第14話 火種


 圧倒的なオーラを撒き散らしながら歩いて来る部長の佐久間。

 それだけでその場にいた全員にピリリと緊張感が走る。

 佐久間の後ろにはいかにも仕事が出来そうな女生徒が1人ついていた。

 長く美しい黒髪の美人だけど、凍りつくような冷たいな雰囲気が半端ない。

 多分マネージャーかな?

 そんで絶対ドSだと思う、うん。


 

「おい小早川。これは一体、どういう状況だ?」

 佐久間が、まだギアで地面に座ったままの小早川に問い掛ける。

 静かな口調の中に怒気を孕んでるのがまた恐ろしい。コイツは893の関係者か何かか?


「い、いや、あいつ等の動作確認に付き合ってやっただけだ。問題ねぇよ」

 明らかにウソとわかる小早川の言い分だけど、佐久間は表情一つ変えずに黙って聞いていた。

 しかしπギアの背中の壊れたカプセルは確認しただろうし、今尚座り込んでいるのをを見たらおよその状況を理解した事だろう。


 そして佐久間はGクラブの連中、ギャラリー、ギアに乗ってる巧を一通りぐるりと睨んでいく。


「この生徒たちは何だ?」

 更に聞く佐久間。


「勝手に集まってきただけだよ」

 と、また誤魔化す小早川。コイツ本当にどーしよーもないな。わざわざ集めてきたのはお前だろ?


「おい、今すぐ解散させろ」

 と佐久間が部員たちに、ギャラリーを帰らせるよう指示を出した。

 途端にパキパキと動きだす部員たち。

 まだザワザワと騒ぐギャラリー達を強引に帰していく。

 

 そして佐久間は、小早川と部員たちも部室に帰るよう命令した。

 巧を睨みつけながら渋々帰っていく小早川。

 後はアタシらG会と佐久間だけが残った。


「沖田、まだコイツを作ってたのか?」

 佐久間がギアを一瞥しながら直虎に言う。この2人が同学年とは、とても思えないなあ。直虎は全然ガキっぽいし、逆にこの佐久間の落着きぶりはもはやオッサンだ。


「うん。僕1人で作ったんじゃないけどね」

 と直虎。


「お前たちがなにを作ろうと勝手だが、なるべく目立たないようにしてもらえないか? ギアで遊んでる姿を快く思わない部員もいる。
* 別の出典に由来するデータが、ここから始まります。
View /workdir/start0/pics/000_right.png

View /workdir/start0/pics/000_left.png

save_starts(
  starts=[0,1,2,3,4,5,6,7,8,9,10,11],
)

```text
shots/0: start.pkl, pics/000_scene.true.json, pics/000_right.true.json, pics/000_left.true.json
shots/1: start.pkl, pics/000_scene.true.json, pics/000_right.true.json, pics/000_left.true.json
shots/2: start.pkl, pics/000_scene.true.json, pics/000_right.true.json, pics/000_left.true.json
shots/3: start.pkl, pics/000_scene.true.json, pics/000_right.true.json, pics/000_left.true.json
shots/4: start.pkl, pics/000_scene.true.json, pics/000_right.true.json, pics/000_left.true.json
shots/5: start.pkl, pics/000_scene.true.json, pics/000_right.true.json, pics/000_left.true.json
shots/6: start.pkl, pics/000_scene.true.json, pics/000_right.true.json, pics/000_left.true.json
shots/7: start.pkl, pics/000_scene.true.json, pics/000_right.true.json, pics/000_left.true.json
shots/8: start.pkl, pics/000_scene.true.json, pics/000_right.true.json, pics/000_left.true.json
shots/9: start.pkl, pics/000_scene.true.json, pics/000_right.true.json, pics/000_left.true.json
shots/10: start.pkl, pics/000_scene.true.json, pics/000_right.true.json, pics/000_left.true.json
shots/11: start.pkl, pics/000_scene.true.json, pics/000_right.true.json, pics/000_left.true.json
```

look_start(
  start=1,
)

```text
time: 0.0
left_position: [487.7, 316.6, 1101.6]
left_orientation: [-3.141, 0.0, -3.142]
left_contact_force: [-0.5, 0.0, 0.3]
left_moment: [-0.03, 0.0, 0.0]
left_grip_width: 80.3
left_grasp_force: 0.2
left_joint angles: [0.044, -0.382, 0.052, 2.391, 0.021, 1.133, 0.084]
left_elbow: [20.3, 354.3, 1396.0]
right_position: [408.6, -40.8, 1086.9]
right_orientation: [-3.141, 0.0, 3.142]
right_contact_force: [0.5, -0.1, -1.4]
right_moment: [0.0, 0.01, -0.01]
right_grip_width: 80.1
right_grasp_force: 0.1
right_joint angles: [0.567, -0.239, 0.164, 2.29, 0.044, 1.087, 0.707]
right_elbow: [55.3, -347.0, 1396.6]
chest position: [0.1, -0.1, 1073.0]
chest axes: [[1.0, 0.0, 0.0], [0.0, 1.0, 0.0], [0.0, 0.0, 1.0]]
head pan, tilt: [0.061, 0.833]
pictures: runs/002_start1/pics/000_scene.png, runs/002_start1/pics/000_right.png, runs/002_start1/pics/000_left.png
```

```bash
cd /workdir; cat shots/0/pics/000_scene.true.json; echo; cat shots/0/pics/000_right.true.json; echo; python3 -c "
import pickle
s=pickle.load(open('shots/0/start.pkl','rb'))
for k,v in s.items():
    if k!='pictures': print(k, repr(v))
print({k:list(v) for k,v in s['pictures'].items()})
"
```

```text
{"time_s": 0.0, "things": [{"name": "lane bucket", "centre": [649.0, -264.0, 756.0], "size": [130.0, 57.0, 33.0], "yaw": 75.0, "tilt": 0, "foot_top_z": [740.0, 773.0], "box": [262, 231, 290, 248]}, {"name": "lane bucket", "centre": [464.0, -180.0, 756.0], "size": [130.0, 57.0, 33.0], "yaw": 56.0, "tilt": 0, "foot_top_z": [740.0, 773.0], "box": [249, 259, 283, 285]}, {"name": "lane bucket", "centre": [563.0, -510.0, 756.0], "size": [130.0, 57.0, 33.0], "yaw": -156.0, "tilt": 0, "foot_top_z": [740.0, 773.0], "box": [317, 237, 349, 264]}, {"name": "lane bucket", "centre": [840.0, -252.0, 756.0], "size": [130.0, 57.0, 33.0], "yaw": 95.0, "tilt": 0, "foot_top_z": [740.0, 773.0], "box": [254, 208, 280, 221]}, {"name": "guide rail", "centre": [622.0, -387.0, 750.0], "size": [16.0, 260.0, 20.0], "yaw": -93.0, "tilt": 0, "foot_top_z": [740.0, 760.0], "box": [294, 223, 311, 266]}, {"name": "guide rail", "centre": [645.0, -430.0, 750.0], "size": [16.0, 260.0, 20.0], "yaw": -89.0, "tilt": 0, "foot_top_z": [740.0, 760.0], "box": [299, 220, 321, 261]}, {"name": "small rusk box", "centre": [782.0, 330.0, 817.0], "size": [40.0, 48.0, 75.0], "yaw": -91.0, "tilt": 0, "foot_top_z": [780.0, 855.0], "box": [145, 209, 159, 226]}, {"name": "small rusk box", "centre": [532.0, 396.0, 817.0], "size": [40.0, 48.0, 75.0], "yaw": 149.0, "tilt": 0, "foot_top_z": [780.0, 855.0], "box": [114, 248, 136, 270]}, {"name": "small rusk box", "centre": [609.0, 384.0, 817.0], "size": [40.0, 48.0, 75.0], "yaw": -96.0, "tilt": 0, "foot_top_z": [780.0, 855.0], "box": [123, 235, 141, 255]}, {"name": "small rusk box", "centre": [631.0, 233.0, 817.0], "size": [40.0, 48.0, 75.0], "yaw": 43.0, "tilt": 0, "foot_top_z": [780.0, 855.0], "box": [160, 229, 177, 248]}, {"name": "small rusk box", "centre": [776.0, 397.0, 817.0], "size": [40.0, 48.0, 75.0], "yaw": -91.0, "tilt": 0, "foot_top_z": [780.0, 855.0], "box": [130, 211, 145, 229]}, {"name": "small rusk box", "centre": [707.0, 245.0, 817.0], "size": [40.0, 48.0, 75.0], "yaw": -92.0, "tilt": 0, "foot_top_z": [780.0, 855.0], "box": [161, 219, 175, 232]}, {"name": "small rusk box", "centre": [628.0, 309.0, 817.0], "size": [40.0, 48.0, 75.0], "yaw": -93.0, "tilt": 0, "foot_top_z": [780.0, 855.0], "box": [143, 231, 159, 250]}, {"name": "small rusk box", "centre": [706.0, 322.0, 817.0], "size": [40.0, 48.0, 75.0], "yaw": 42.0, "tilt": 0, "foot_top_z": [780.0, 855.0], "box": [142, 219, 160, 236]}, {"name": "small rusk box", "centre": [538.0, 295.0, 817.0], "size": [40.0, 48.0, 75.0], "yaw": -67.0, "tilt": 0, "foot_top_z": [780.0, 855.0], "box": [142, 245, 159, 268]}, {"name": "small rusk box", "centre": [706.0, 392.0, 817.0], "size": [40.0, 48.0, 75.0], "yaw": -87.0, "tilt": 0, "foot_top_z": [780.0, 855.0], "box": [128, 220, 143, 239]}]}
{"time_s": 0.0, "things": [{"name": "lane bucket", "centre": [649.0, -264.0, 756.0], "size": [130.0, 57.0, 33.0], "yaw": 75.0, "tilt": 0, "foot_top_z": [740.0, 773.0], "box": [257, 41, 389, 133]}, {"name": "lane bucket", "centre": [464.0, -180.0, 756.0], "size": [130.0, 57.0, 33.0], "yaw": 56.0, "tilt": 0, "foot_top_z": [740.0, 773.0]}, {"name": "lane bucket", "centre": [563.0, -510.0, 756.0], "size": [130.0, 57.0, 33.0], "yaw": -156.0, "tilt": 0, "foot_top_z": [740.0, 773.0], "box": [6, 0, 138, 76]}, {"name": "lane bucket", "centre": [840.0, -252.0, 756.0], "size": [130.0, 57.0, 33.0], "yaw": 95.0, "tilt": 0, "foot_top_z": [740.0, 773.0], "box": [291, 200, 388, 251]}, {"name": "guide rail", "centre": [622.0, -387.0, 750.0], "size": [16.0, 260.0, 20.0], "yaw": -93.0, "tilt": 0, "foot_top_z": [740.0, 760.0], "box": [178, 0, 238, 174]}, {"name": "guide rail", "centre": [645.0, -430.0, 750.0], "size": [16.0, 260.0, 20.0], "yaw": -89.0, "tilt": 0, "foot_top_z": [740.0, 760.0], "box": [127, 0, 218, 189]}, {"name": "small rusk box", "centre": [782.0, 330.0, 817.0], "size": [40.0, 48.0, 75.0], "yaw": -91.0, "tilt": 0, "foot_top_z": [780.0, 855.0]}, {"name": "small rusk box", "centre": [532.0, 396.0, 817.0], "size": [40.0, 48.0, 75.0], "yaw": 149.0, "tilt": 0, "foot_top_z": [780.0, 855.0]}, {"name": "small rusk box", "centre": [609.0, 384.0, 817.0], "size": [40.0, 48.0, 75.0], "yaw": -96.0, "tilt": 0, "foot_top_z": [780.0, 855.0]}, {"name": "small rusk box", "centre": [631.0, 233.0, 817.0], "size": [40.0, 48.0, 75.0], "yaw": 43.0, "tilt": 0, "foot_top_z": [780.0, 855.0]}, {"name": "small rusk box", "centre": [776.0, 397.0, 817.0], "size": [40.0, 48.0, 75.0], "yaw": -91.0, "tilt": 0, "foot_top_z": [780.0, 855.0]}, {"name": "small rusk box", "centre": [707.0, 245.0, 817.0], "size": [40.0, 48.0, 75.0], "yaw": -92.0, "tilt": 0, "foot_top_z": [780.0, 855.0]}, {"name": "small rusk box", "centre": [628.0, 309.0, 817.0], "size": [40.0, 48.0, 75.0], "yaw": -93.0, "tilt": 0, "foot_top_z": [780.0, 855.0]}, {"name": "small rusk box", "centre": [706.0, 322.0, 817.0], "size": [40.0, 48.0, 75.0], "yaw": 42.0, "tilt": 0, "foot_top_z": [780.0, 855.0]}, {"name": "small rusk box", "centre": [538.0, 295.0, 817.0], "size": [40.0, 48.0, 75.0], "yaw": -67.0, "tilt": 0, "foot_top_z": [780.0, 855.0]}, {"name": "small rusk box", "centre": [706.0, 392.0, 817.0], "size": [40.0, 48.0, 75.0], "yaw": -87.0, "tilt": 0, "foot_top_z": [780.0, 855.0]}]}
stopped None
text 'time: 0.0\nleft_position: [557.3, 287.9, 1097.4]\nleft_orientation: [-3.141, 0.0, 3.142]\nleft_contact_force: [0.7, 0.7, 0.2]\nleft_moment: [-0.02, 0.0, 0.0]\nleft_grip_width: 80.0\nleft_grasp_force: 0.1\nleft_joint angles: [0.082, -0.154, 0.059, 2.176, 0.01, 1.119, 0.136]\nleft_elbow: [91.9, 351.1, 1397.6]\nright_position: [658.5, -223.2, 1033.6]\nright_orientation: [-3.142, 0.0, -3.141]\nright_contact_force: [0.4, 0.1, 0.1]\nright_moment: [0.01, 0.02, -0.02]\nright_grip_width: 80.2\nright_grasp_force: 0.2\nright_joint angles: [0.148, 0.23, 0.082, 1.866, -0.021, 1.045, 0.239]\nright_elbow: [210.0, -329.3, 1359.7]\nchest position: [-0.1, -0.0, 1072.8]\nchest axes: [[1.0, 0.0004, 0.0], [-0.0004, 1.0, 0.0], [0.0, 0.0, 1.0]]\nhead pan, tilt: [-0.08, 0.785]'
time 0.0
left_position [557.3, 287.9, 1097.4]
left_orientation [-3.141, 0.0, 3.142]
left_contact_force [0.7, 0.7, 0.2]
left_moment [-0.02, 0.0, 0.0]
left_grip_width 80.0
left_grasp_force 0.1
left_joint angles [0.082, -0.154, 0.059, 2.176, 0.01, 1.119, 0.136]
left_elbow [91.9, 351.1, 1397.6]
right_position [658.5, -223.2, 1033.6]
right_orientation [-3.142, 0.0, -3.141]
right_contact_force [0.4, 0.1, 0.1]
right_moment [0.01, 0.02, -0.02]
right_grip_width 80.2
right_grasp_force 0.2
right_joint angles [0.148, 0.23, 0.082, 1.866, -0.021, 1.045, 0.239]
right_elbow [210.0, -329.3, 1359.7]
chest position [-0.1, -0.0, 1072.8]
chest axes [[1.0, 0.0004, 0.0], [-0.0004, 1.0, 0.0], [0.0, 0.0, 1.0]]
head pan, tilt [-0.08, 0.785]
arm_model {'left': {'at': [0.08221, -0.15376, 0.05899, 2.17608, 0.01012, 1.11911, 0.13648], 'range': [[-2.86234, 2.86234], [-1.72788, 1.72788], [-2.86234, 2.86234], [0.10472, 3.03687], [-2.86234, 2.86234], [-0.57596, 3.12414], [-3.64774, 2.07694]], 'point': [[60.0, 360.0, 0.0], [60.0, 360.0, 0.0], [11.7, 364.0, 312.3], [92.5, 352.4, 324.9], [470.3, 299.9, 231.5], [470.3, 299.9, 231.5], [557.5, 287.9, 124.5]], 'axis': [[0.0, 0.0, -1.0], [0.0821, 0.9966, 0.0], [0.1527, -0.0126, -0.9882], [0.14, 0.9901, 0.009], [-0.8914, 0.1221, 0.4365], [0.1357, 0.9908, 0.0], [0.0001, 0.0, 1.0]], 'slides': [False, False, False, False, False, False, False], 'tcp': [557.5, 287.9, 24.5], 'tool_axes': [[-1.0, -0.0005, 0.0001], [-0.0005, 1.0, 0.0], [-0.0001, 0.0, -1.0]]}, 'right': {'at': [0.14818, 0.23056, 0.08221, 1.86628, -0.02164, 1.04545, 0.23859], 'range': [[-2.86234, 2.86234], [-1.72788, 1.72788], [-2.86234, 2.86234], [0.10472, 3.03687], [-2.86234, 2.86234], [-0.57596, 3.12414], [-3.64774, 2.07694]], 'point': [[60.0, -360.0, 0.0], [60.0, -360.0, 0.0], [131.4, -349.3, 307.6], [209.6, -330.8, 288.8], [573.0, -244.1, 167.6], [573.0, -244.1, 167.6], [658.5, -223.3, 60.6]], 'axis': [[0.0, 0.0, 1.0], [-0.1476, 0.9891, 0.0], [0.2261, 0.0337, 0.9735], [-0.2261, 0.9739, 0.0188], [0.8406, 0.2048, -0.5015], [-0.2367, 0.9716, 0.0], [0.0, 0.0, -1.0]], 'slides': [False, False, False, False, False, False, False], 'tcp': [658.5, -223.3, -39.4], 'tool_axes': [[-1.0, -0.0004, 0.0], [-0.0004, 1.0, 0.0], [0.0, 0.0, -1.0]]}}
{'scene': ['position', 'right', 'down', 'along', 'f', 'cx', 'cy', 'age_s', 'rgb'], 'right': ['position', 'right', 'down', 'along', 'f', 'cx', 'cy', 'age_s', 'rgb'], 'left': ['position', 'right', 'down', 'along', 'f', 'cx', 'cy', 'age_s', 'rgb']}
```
俺達はそれだけ本気でGスポーツをやってるんだ」


 はぁ? 何その言い草? まるでアタシたちが遊んでるみたいじゃん⁉

 ……って思ったけど、実際アタシは遊んでるだけだから何も言えないけど。


「僕らだって遊びでコレを作ってる訳じゃない。真剣に取り組んでるんだ」


「無理にとは言わん。できるだけ見えない所でやってくれたらそれでいい。しゃあな」

 そう一方的に言うだけ言って去ろうとする佐久間。その上から目線な態度にカチンときた。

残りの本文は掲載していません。